Outre ses projets personnels, il travaille à la production d'un album de facture blues d'un artiste de Los Angeles, Rocco De Luca.

Également surpris d'être lauréat de ce prix du gouverneur général, le réalisateur québécois Jean-Pierre Lefebvre a parlé d'un «bon réconfort» de recevoir un tel honneur après presque 50 ans de cinéma. Il a dit y voir surtout la reconnaissance du contenu de ces films sur un Québec en mal d'identité.

Il a rappelé en entrevue le contexte particulier dans lequel il a fait ses débuts dans les années 1960, et qui a teinté toute sa démarche cinématographique.

«Ma génération et celle des (Pierre) Perrault, (Gilles) Groulx et cie qui avait précédé ont été très influencées par le néoréalisme italien, que les bons prêtres catholiques avaient amené dans les ciné-clubs des collèges pour faire contrepoids au supposé matérialisme du cinéma américain», a-t-il d'abord évoqué.

«Je me suis retrouvé à 13 ans, complètement soufflé, devant 'Umberto D.' et 'Le Voleur de bicyclette' de Vittorio De Sica. Je n'avais jamais vu de films ainsi, tout simples et qui parlaient de réalités sociales avec souvent des non acteurs.»

La poussée de réalisateurs francophones à l'Office national du film (ONF) l'amènera aussi à vouloir témoigner de sa société québécoise.

«Nos professeurs étaient formés en France. On se moquait de la poésie de Félix Leclerc. On était protégé contre notre culture.

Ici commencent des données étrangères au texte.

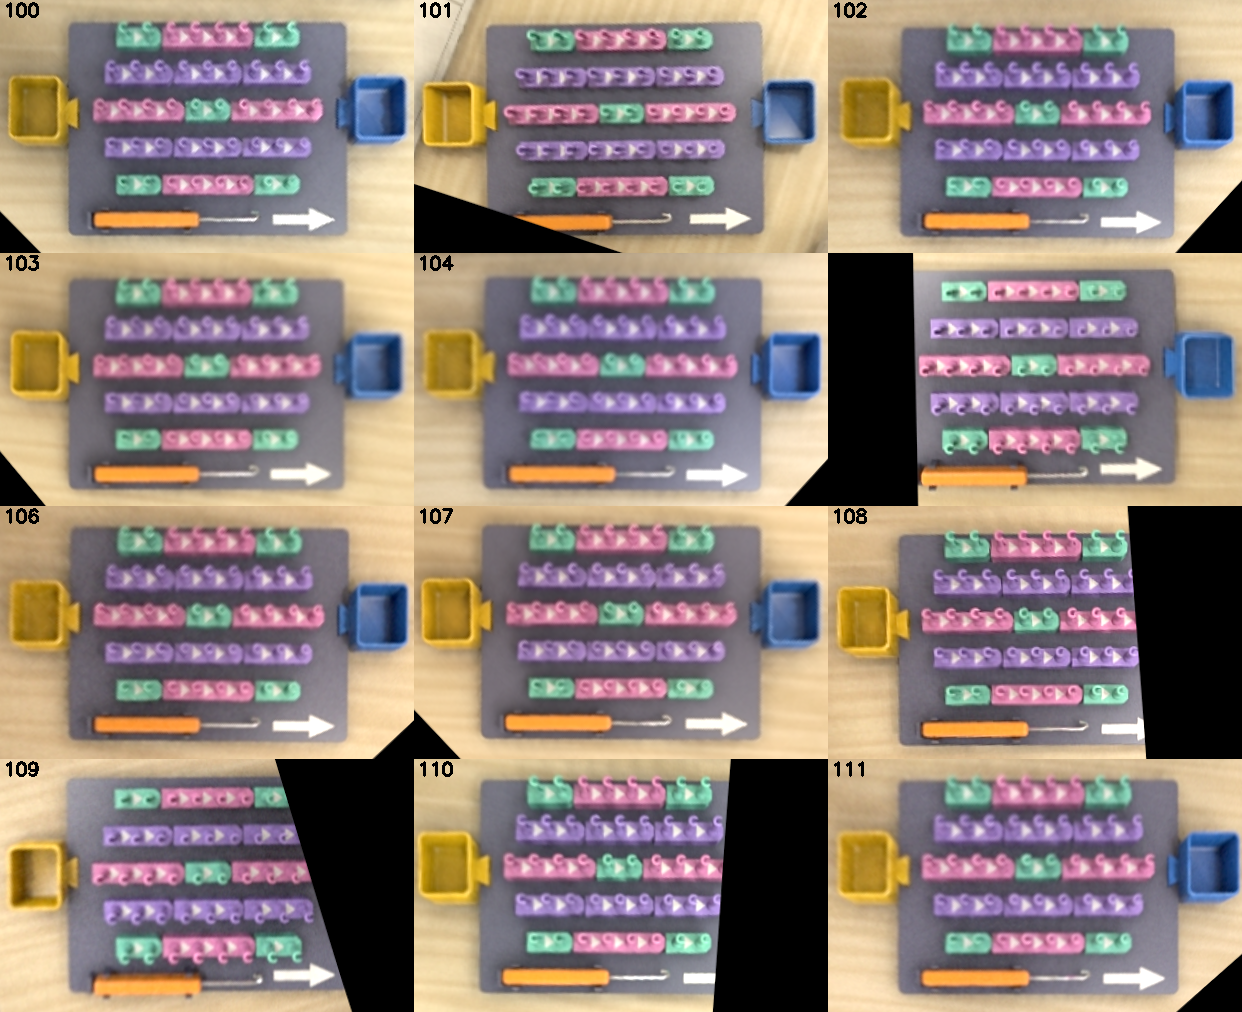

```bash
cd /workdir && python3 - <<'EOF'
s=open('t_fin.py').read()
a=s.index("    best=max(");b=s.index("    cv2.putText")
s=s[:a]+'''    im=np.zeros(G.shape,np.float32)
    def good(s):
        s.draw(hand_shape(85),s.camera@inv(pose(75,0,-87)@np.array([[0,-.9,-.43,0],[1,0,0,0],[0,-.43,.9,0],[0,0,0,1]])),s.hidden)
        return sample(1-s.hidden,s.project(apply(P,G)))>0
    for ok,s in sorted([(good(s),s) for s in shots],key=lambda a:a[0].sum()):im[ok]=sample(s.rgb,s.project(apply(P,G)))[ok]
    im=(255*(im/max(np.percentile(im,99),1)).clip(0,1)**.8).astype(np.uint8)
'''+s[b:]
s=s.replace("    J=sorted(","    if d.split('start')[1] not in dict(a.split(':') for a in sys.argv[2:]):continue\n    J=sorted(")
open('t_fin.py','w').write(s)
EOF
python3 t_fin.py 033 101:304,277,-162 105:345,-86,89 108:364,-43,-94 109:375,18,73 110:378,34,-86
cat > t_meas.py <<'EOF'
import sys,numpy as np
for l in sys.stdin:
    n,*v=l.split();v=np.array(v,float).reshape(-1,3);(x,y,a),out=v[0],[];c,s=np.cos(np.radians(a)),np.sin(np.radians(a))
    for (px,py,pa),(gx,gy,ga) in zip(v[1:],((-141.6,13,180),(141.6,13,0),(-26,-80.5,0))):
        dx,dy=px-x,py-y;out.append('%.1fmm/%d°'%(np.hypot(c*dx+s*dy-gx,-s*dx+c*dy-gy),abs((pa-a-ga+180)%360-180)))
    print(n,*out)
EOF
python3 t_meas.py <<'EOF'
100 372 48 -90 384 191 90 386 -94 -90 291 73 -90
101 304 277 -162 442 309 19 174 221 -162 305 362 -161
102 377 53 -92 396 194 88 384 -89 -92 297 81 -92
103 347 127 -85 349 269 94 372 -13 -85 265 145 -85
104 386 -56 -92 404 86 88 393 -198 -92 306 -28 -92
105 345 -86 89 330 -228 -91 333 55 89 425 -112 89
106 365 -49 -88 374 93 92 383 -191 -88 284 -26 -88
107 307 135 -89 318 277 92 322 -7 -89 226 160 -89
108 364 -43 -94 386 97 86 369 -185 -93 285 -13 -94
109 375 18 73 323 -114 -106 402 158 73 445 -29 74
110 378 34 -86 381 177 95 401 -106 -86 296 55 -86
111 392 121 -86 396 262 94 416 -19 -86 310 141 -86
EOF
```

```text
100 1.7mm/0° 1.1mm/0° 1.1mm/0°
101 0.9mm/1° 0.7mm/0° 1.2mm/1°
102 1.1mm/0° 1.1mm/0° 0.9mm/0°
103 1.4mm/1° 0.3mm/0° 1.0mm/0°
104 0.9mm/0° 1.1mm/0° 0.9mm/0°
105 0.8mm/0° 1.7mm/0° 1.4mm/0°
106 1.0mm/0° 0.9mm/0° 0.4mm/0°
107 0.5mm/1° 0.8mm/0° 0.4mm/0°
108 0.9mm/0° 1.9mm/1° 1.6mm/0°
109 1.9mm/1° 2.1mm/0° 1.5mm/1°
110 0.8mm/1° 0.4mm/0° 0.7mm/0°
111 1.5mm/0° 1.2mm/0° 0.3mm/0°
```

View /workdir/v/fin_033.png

À travers des films de l'ONF, j'ai perçu que ma société était vivante et intéressante, et qu'il valait peut-être la peine de m'y intégrer et de la faire découvrir.»

Jean-Pierre Lefebvre a scénarisé et dirigé près de 30 productions, dont «Il ne faut pas mourir pour ça», «Le vieux pays où Rimbaud est mort» et «Les fleurs sauvages», prix de la critique internationale à Cannes en 1982.

Il a dit déplorer que l'on finance un cinéma «de plus en plus en standard», ajoutant qu'il y a «encore des cinéastes et des cinémas à travers le Canada et le Québec qui veulent toujours être les témoins de leur milieu et de leur culture».

L'acteur canadien Eric Peterson, le violoniste Andrew Dawes et la danseuse Menaka Thakkar sont aussi au nombre des lauréats de ces prix du gouverneur général pour les arts du spectacle.

Divers lauréats seront honorés à Ottawa entre le 30 mai et le 1er juin.